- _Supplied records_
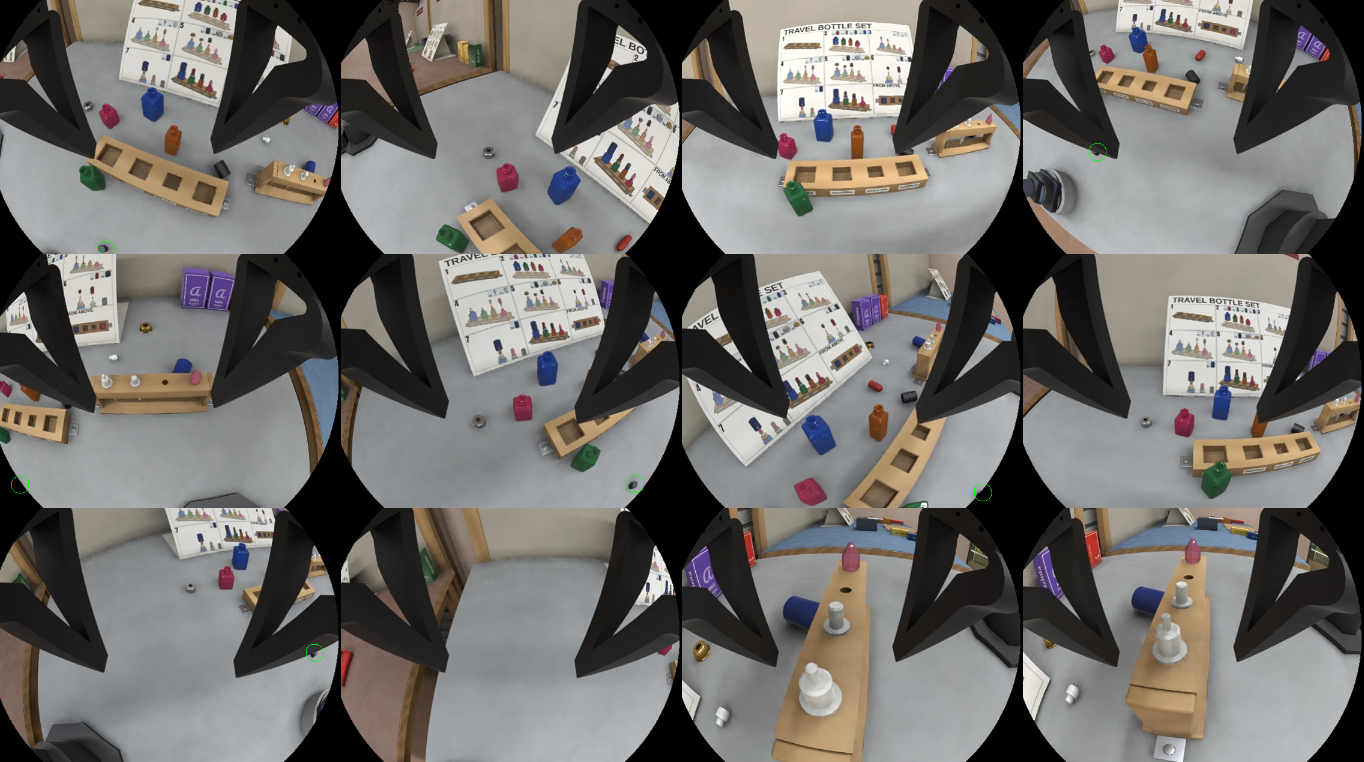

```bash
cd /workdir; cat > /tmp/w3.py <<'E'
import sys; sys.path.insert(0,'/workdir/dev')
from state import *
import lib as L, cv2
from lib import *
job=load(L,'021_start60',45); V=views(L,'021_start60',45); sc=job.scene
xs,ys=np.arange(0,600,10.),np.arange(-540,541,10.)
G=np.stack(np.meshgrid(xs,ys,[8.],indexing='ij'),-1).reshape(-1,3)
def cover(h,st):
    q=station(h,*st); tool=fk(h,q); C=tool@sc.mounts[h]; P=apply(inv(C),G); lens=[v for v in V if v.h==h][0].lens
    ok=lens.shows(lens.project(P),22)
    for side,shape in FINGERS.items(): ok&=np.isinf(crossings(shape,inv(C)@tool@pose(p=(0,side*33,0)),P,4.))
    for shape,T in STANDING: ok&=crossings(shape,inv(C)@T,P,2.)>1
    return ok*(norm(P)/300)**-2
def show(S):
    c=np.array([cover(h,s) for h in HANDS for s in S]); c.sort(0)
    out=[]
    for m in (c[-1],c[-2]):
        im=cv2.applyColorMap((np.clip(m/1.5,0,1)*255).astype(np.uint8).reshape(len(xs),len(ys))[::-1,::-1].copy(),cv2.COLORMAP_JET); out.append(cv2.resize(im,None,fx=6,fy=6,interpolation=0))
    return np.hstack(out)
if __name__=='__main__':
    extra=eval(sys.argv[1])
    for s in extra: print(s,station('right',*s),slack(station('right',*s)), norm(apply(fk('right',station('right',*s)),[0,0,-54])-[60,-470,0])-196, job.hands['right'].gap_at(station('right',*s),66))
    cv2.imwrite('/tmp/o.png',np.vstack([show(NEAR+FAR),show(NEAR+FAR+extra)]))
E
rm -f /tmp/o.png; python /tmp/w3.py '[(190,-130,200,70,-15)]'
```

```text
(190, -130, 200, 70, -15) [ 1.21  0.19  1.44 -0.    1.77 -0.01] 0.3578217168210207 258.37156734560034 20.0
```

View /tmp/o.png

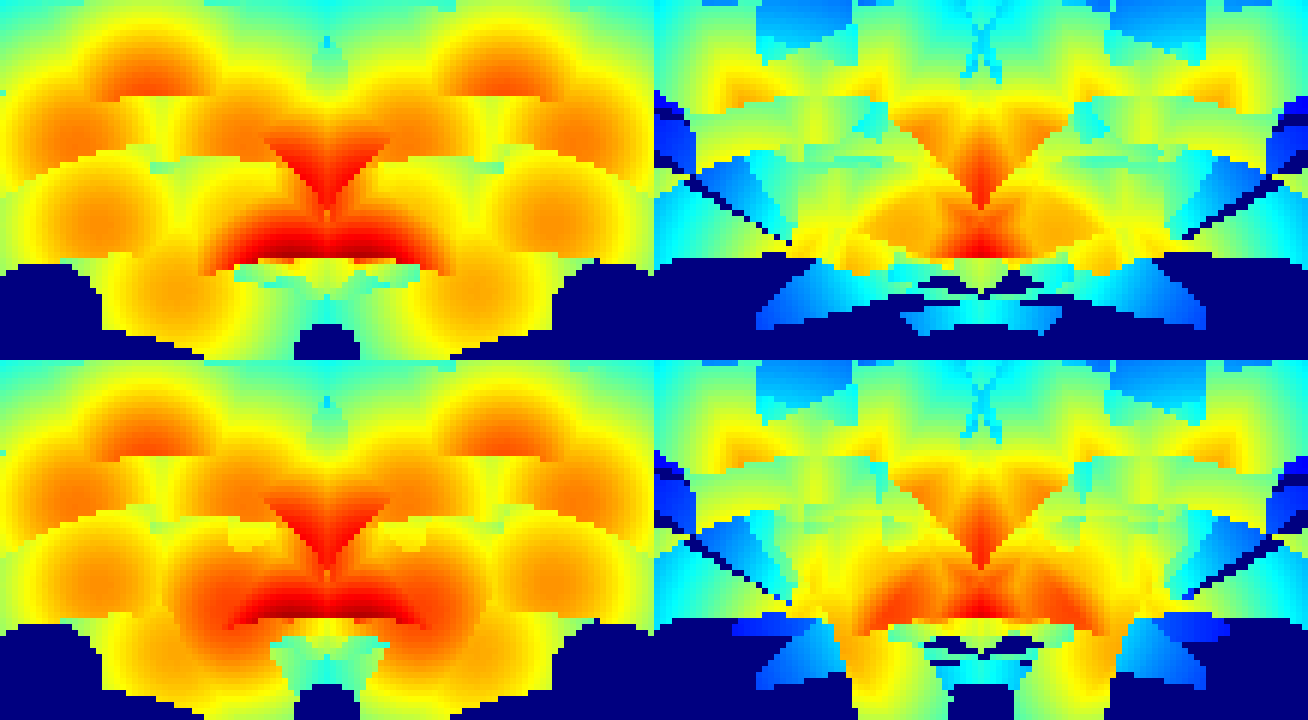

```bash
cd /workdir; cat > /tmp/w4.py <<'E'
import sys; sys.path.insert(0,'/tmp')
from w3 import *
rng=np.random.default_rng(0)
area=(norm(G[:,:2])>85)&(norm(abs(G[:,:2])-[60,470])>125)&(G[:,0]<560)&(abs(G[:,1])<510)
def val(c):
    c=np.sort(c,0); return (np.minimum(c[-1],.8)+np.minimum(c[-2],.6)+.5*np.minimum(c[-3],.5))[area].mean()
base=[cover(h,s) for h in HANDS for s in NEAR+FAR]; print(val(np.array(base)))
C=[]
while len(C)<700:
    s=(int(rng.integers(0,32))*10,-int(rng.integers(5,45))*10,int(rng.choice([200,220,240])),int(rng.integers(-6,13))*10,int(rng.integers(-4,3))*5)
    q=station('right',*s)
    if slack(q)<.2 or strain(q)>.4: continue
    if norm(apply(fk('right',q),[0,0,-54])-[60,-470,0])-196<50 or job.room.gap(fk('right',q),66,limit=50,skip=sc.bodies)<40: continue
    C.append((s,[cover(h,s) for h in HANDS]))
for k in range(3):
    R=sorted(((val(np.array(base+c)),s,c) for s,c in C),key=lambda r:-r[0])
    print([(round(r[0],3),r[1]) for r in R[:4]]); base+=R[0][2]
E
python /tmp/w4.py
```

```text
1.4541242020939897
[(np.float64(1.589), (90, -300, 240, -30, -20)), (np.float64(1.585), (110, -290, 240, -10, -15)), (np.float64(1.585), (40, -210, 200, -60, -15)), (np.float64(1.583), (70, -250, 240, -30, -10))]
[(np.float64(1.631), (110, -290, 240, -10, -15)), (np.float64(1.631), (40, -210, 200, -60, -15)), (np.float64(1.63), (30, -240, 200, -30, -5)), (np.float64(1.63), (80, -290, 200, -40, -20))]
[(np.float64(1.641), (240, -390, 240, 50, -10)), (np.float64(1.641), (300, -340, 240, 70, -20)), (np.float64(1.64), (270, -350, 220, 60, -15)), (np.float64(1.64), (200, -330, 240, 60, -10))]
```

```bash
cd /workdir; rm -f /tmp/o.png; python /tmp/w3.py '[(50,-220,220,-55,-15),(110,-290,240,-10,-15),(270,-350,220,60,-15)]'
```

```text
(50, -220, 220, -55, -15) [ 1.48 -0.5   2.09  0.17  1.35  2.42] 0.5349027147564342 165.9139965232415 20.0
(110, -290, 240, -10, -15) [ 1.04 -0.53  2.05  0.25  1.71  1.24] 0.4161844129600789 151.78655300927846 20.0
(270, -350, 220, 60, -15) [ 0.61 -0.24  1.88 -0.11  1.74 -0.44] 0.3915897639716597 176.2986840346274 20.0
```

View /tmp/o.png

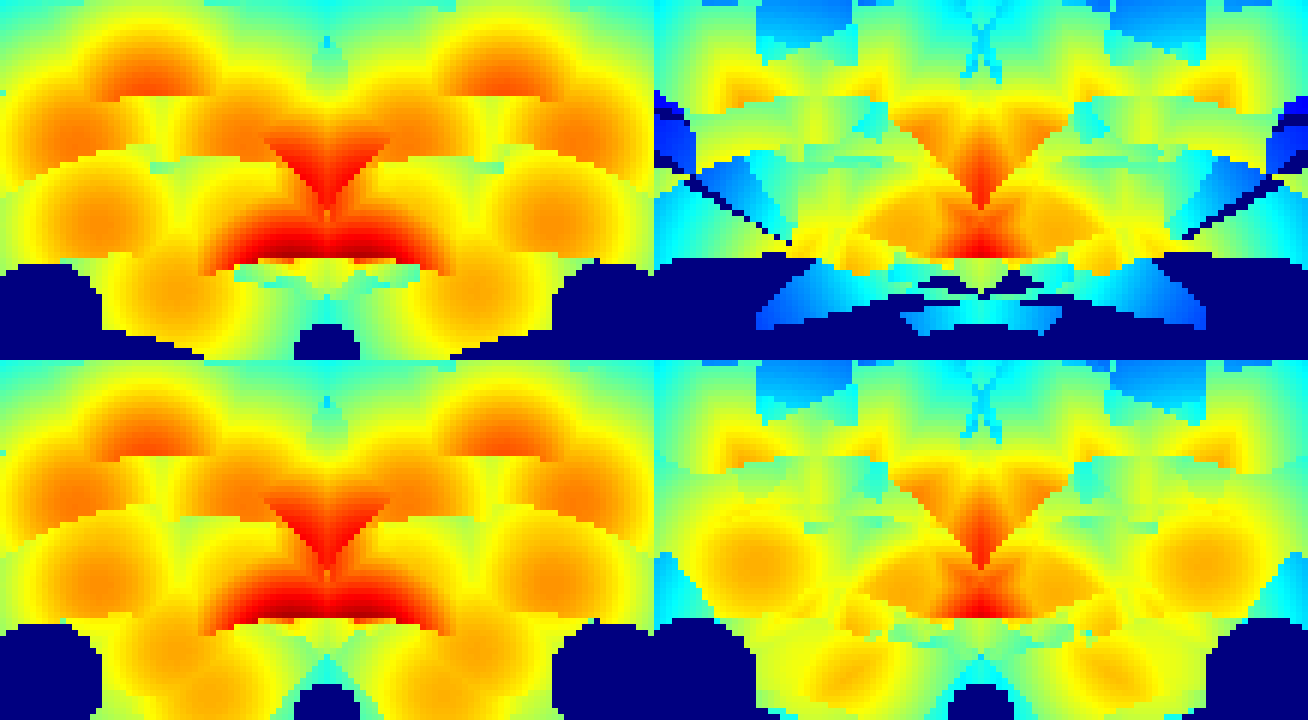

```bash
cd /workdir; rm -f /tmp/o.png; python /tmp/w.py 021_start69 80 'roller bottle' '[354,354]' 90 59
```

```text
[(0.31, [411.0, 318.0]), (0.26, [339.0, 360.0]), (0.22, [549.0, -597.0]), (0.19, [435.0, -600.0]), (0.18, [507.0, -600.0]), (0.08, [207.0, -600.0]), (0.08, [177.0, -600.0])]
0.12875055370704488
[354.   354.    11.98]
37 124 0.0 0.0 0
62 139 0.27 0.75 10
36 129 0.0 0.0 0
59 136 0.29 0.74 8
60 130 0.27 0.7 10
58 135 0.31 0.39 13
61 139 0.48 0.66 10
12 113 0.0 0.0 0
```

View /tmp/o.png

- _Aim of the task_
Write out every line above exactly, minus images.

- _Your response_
```bash
cd /workdir; cat > /tmp/w3.py <<'E'
import sys; sys.path.insert(0,'/workdir/dev')
from state import *
import lib as L, cv2
from lib import *
job=load(L,'021_start60',45); V=views(L,'021_start60',45); sc=job.scene
xs,ys=np.arange(0,600,10.),np.arange(-540,541,10.)
G=np.stack(np.meshgrid(xs,ys,[8.],indexing='ij'),-1).reshape(-1,3)
def cover(h,st):
    q=station(h,*st); tool=fk(h,q); C=tool@sc.mounts[h]; P=apply(inv(C),G); lens=[v for v in V if v.h==h][0].lens
    ok=lens.shows(lens.project(P),22)
    for side,shape in FINGERS.items(): ok&=np.isinf(crossings(shape,inv(C)@tool@pose(p=(0,side*33,0)),P,4.))
    for shape,T in STANDING: ok&=crossings(shape,inv(C)@T,P,2.)>1
    return ok*(norm(P)/300)**-2
def show(S):
    c=np.array([cover(h,s) for h in HANDS for s in S]); c.sort(0)
    out=[]
    for m in (c[-1],c[-2]):
        im=cv2.applyColorMap((np.clip(m/1.5,0,1)*255).astype(np.uint8).reshape(len(xs),len(ys))[::-1,::-1].copy(),cv2.COLORMAP_JET); out.append(cv2.resize(im,None,fx=6,fy=6,interpolation=0))
    return np.hstack(out)
if __name__=='__main__':
    extra=eval(sys.argv[1])
    for s in extra: print(s,station('right',*s),slack(station('right',*s)), norm(apply(fk('right',station('right',*s)),[0,0,-54])-[60,-470,0])-196, job.hands['right'].gap_at(station('right',*s),66))
    cv2.imwrite('/tmp/o.png',np.vstack([show(NEAR+FAR),show(NEAR+FAR+extra)]))
E
rm -f /tmp/o.png; python /tmp/w3.py '[(190,-130,200,70,-15)]'
```

```text
(190, -130, 200, 70, -15) [ 1.21  0.19  1.44 -0.    1.77 -0.01] 0.3578217168210207 258.37156734560034 20.0
```

View /tmp/o.png


```bash
cd /workdir; cat > /tmp/w4.py <<'E'
import sys; sys.path.insert(0,'/tmp')
from w3 import *
rng=np.random.default_rng(0)
area=(norm(G[:,:2])>85)&(norm(abs(G[:,:2])-[60,470])>125)&(G[:,0]<560)&(abs(G[:,1])<510)
def val(c):
    c=np.sort(c,0); return (np.minimum(c[-1],.8)+np.minimum(c[-2],.6)+.5*np.minimum(c[-3],.5))[area].mean()
base=[cover(h,s) for h in HANDS for s in NEAR+FAR]; print(val(np.array(base)))
C=[]
while len(C)<700:
    s=(int(rng.integers(0,32))*10,-int(rng.integers(5,45))*10,int(rng.choice([200,220,240])),int(rng.integers(-6,13))*10,int(rng.integers(-4,3))*5)
    q=station('right',*s)
    if slack(q)<.2 or strain(q)>.4: continue
    if norm(apply(fk('right',q),[0,0,-54])-[60,-470,0])-196<50 or job.room.gap(fk('right',q),66,limit=50,skip=sc.bodies)<40: continue
    C.append((s,[cover(h,s) for h in HANDS]))
for k in range(3):
    R=sorted(((val(np.array(base+c)),s,c) for s,c in C),key=lambda r:-r[0])
    print([(round(r[0],3),r[1]) for r in R[:4]]); base+=R[0][2]
E
python /tmp/w4.py
```

```text
1.4541242020939897
[(np.float64(1.589), (90, -300, 240, -30, -20)), (np.float64(1.585), (110, -290, 240, -10, -15)), (np.float64(1.585), (40, -210, 200, -60, -15)), (np.float64(1.583), (70, -250, 240, -30, -10))]
[(np.float64(1.631), (110, -290, 240, -10, -15)), (np.float64(1.631), (40, -210, 200, -60, -15)), (np.float64(1.63), (30, -240, 200, -30, -5)), (np.float64(1.63), (80, -290, 200, -40, -20))]
[(np.float64(1.641), (240, -390, 240, 50, -10)), (np.float64(1.641), (300, -340, 240, 70, -20)), (np.float64(1.64), (270, -350, 220, 60, -15)), (np.float64(1.64), (200, -330, 240, 60, -10))]
```

```bash
cd /workdir; rm -f /tmp/o.png; python /tmp/w3.py '[(50,-220,220,-55,-15),(110,-290,240,-10,-15),(270,-350,220,60,-15)]'
```

```text
(50, -220, 220, -55, -15) [ 1.48 -0.5   2.09  0.17  1.35  2.42] 0.5349027147564342 165.9139965232415 20.0
(110, -290, 240, -10, -15) [ 1.04 -0.53  2.05  0.25  1.71  1.24] 0.4161844129600789 151.78655300927846 20.0
(270, -350, 220, 60, -15) [ 0.61 -0.24  1.88 -0.11  1.74 -0.44] 0.3915897639716597 176.2986840346274 20.0
```

View /tmp/o.png


```bash
cd /workdir; rm -f /tmp/o.png; python /tmp/w.py 021_start69 80 'roller bottle' '[354,354]' 90 59
```

```text
[(0.31, [411.0, 318.0]), (0.26, [339.0, 360.0]), (0.22, [549.0, -597.0]), (0.19, [435.0, -600.0]), (0.18, [507.0, -600.0]), (0.08, [207.0, -600.0]), (0.08, [177.0, -600.0])]
0.12875055370704488
[354.   354.    11.98]
37 124 0.0 0.0 0
62 139 0.27 0.75 10
36 129 0.0 0.0 0
59 136 0.29 0.74 8
60 130 0.27 0.7 10
58 135 0.31 0.39 13
61 139 0.48 0.66 10
12 113 0.0 0.0 0
```

View /tmp/o.png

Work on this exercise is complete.